In a 1981 statement, the American bishops said the following: “It is the responsibility of the Federal Government to establish a com­prehensive health care system that will insure a basic level of health care for all Americans. . . . The Federal Government should also insure adequate funding for this basic level of care through a na­tional health insurance pro­gram.”

Guiding principles for health care reform

When advocating for health care reform at the federal level, the bishops have laid out the following guidelines for sound policy:

  • Genuine health care reform must protect human life and dignity, not threaten them, especially for the most voiceless and vulner­able.
  • Health care legislation must respect the consciences of providers, taxpayers and others, and not violate them.
  • Coverage should be truly universal and should not be denied to those in need because of their condition, age, where they come from or when they arrive here.
  • Costs must be restrained and applied equitably across the spectrum of payers.

Providing affordable and accessible health care that clearly reflects these fundamental principles is a public good, a moral imperative, and remains an urgent national priority.

ACA needs to be amended by Congress and the president immediately

Although the ACA is designed to give all Americans access to health care, the U.S. Conference of Cath­olic Bishops did not support its final passage in Congress. Three serious problems in the law remain in place and require Congress’s immediate attention.

First, the ACA allows use of federal funds to pay for elective abortions and for plans that cover such abortions, contradicting longstanding federal policy.

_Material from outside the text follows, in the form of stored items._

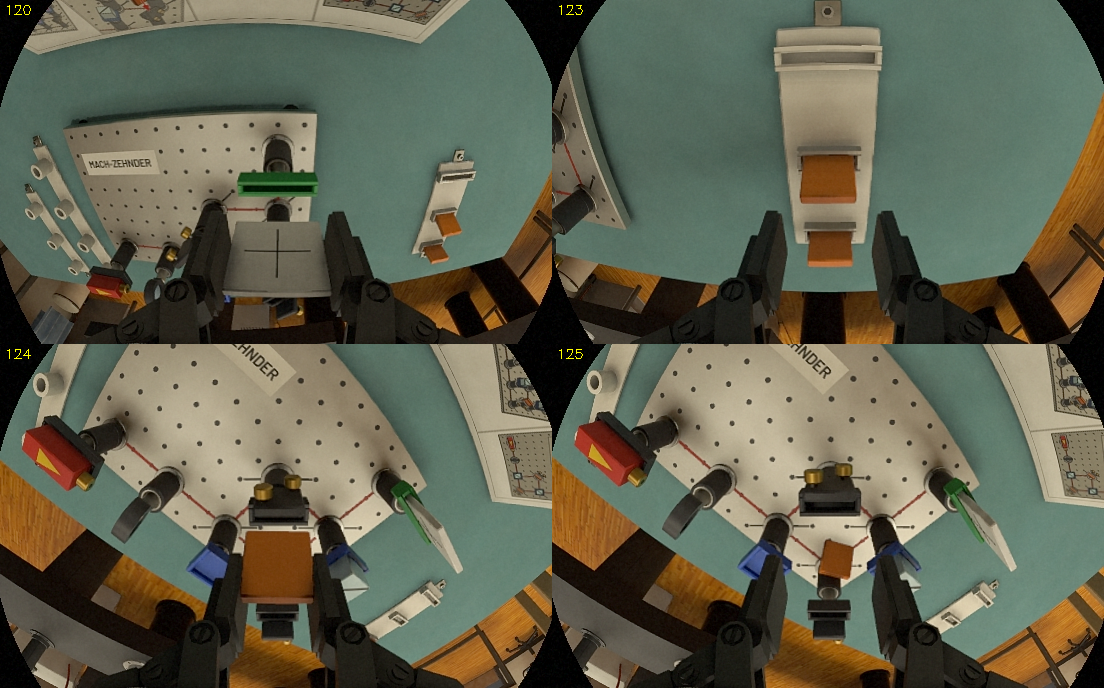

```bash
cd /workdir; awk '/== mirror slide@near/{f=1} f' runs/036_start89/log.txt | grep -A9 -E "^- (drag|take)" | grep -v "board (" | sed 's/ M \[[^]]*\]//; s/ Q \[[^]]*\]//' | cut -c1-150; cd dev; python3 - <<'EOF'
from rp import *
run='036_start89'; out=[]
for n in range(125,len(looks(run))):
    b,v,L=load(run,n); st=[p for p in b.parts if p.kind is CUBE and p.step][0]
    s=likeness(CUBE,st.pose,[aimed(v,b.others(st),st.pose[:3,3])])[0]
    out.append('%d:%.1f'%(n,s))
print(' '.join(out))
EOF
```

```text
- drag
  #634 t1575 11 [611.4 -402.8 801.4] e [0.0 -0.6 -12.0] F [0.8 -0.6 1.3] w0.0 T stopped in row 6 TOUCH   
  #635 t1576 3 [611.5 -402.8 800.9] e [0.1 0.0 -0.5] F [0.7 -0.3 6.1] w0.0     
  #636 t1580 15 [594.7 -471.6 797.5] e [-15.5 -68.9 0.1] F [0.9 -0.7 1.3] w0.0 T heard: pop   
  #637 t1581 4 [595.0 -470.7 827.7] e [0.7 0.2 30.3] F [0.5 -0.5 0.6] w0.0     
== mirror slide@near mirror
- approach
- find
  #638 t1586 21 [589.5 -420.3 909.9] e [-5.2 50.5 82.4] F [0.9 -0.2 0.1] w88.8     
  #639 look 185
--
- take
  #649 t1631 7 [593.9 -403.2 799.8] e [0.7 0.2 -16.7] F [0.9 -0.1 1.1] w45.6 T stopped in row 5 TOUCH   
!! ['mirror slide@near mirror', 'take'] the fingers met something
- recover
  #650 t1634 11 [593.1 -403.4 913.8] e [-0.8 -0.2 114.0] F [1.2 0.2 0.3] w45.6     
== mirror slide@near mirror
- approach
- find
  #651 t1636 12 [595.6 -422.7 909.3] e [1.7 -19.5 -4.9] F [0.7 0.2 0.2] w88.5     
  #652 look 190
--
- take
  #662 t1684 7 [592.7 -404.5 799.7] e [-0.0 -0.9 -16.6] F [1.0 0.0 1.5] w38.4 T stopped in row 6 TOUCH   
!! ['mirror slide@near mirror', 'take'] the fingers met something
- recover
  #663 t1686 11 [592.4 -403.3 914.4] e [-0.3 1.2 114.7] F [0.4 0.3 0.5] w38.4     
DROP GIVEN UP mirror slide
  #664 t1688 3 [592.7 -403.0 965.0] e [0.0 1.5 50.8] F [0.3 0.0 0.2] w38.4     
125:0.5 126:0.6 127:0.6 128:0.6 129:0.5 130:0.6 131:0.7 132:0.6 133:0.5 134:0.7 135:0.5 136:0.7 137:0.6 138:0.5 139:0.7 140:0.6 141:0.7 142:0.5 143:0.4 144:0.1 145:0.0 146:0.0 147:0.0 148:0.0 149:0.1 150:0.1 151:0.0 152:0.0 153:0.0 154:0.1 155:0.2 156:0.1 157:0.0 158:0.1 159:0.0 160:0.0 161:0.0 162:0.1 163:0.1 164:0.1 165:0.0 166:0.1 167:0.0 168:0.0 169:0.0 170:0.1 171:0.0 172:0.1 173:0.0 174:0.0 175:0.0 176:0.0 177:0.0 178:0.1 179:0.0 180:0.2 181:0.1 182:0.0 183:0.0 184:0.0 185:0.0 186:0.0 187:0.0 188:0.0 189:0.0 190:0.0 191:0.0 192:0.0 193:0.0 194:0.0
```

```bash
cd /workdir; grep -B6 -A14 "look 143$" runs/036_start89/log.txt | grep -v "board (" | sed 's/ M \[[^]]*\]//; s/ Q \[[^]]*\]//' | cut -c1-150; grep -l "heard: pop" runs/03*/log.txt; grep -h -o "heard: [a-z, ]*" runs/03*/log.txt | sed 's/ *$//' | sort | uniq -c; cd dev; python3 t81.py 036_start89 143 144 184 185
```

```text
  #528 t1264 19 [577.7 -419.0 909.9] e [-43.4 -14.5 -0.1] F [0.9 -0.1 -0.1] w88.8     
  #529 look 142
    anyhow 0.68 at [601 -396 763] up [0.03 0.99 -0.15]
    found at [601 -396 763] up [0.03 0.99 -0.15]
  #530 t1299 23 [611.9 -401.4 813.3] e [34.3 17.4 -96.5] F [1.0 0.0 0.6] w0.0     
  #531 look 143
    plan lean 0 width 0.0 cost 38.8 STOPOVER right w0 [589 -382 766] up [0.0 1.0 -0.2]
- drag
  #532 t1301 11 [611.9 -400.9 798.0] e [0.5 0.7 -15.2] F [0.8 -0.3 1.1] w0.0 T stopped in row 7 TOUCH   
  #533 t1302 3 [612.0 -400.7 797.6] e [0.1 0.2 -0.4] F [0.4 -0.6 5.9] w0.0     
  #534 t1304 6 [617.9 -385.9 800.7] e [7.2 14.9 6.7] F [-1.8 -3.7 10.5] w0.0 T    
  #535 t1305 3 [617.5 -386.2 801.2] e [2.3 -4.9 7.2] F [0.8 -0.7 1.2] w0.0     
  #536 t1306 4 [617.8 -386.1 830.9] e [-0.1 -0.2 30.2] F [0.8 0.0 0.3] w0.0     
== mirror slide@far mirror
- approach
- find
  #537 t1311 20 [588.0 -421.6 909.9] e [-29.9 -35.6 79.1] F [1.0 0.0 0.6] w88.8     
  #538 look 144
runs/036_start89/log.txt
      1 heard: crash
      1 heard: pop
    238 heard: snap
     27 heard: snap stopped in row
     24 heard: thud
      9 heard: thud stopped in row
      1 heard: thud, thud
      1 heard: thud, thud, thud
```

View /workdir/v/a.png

Second, the ACA fails to include necessary language to provide essential conscience protection, both within and beyond the abortion context. The HHS mandate forcing religious and other employers to cover sterilization and contraception, including abortifacient drugs, illustrates this problem in dramatic fashion.

Third, the ACA fails to treat immigrant workers and their families fairly, leaving them worse off by not allowing them to purchase health coverage in the new exchanges created under the law, even if they use their own money.

These problems are of grave concern and must be fixed immediately. Otherwise, their continued existence could signal the misuse of the ACA as a government bludgeon to impose an ideology inconsistent with the duty to ensure access to life-affirming health care for all.

The ACA represents an important opportunity to advance social justice and ensure that the health care needs of all Americans are met. But health care policy, like health care itself, must be guided by sound principles and moral truth. If it isn’t, health care policy no longer promotes a culture of life and human dignity, but instead endangers the well-being of persons and the health of society.

The Catholic Church will continue to be a staunch advocate — in the community, in the legislative arena, and even in the courts, if necessary — for health care reform that protects the sanctity of human life and the rights of conscience, as well as promotes both healthy citizens and the common good.

Jason Adkins is executive director of the Minnesota Catholic Conference.